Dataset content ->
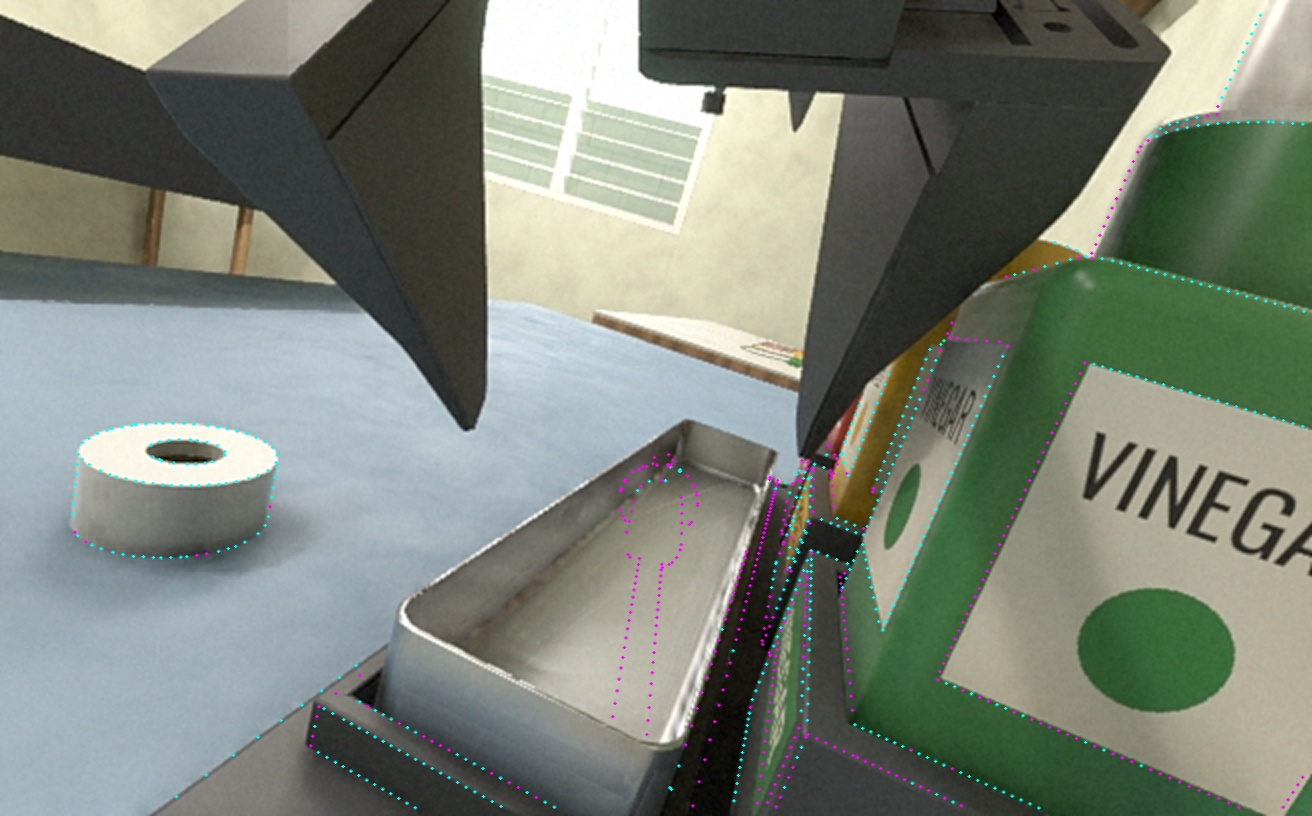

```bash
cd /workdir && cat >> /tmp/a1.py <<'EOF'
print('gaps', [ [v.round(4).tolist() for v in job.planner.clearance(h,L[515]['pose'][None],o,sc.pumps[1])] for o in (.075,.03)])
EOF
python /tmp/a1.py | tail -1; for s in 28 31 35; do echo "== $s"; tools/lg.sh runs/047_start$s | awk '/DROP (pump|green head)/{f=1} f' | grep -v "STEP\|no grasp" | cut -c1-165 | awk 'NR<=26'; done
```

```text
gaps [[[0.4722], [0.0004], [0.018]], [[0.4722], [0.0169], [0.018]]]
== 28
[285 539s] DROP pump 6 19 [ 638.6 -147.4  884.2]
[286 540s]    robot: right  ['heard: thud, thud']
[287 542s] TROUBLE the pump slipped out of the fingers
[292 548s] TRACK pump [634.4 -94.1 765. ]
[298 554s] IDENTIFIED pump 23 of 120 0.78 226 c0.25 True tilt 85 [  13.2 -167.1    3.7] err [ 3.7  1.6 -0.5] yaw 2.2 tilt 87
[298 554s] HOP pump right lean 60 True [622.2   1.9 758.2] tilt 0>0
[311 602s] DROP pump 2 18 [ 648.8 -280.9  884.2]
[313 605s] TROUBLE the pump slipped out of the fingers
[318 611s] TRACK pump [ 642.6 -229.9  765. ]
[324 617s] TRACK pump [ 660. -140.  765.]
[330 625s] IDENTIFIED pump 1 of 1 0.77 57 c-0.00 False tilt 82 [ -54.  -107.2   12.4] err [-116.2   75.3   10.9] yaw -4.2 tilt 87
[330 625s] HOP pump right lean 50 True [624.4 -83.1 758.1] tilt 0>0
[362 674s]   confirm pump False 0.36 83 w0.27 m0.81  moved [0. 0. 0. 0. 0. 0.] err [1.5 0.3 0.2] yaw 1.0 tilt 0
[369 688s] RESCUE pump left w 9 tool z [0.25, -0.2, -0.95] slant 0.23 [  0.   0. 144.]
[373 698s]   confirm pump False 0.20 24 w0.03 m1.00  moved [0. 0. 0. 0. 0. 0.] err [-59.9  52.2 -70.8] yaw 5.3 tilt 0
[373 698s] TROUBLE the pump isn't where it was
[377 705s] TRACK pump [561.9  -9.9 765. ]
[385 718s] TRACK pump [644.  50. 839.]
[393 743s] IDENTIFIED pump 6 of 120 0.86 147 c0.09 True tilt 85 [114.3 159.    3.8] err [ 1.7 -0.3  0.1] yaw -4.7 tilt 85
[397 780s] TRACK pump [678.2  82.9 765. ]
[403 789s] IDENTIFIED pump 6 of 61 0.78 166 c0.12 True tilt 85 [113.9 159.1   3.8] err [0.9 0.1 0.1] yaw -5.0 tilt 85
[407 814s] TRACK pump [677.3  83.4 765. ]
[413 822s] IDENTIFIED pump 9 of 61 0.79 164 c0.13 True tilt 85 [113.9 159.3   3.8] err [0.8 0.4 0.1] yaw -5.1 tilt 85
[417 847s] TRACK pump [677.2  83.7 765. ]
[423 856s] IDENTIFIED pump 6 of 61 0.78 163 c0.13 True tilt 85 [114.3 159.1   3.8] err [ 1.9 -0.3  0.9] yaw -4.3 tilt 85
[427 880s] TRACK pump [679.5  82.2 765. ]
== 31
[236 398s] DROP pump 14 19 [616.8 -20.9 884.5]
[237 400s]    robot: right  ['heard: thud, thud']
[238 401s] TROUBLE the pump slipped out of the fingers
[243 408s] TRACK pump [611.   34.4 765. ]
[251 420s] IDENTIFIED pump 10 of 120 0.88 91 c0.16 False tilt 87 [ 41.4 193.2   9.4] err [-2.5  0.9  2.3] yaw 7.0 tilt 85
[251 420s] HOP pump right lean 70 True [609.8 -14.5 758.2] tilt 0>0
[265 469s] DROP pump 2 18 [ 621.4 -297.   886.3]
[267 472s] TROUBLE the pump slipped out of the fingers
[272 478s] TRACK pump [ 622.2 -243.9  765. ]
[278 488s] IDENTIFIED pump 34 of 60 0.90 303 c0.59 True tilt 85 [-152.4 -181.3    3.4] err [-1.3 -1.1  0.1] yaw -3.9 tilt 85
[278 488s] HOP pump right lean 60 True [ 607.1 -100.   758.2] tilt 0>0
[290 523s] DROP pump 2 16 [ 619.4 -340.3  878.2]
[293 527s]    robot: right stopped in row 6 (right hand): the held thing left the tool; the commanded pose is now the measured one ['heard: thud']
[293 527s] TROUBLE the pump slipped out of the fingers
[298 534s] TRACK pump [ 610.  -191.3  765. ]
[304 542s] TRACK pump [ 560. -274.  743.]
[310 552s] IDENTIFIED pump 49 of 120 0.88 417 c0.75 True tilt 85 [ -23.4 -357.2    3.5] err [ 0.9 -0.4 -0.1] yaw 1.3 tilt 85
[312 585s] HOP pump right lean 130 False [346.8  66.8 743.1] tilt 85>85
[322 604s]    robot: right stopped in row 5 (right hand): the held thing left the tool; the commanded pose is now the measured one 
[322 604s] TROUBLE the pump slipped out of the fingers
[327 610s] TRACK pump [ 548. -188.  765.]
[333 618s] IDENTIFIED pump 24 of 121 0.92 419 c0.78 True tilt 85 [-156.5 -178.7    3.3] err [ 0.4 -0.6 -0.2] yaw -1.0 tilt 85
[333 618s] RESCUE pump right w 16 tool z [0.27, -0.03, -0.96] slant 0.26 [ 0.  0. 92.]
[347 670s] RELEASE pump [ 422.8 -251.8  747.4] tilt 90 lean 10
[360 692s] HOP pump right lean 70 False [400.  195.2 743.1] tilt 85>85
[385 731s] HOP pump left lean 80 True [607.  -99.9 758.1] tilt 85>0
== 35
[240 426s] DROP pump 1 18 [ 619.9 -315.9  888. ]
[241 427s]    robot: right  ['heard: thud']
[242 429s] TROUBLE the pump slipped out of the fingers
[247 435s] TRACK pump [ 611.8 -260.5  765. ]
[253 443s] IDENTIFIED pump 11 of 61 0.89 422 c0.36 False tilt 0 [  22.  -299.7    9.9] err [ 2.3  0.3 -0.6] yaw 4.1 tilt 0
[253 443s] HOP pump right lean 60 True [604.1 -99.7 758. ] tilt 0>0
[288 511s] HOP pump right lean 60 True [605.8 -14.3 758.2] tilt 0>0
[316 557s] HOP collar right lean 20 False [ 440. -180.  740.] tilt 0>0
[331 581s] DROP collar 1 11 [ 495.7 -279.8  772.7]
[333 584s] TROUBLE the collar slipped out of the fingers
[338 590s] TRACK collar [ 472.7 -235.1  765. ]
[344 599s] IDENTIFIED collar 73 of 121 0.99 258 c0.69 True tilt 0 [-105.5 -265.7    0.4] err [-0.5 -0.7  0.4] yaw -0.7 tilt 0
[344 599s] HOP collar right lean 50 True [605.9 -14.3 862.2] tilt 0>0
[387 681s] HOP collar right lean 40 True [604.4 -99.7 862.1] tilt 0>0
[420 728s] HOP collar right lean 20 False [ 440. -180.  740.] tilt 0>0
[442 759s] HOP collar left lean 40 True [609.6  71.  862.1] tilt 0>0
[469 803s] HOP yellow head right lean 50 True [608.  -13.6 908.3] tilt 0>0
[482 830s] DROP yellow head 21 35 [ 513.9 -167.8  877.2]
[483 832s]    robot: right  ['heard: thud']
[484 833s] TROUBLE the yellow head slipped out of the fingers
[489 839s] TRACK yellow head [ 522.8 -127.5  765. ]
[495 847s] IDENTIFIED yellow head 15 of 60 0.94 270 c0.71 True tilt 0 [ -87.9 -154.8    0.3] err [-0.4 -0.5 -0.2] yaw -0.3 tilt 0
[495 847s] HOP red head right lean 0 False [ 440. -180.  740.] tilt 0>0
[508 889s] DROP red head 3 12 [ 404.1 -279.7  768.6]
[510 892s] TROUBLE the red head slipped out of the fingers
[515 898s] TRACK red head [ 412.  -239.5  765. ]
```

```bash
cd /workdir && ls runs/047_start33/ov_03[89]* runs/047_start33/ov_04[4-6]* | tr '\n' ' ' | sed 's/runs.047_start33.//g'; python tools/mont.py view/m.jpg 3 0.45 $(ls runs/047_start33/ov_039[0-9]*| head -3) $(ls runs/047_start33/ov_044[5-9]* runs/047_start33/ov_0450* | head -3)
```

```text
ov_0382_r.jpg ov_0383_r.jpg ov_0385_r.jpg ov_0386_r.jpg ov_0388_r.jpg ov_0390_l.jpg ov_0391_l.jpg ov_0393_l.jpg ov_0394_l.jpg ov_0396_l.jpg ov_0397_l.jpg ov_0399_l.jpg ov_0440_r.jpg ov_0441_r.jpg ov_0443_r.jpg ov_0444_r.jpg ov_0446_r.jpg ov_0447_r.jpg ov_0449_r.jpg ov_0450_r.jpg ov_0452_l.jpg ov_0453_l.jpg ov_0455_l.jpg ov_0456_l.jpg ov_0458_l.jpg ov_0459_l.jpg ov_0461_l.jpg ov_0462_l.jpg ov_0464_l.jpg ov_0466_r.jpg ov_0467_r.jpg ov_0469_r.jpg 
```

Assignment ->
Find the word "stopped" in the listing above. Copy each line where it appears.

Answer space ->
[293 527s]    robot: right stopped in row 6 (right hand): the held thing left the tool; the commanded pose is now the measured one ['heard: thud']
[322 604s]    robot: right stopped in row 5 (right hand): the held thing left the tool; the commanded pose is now the measured one 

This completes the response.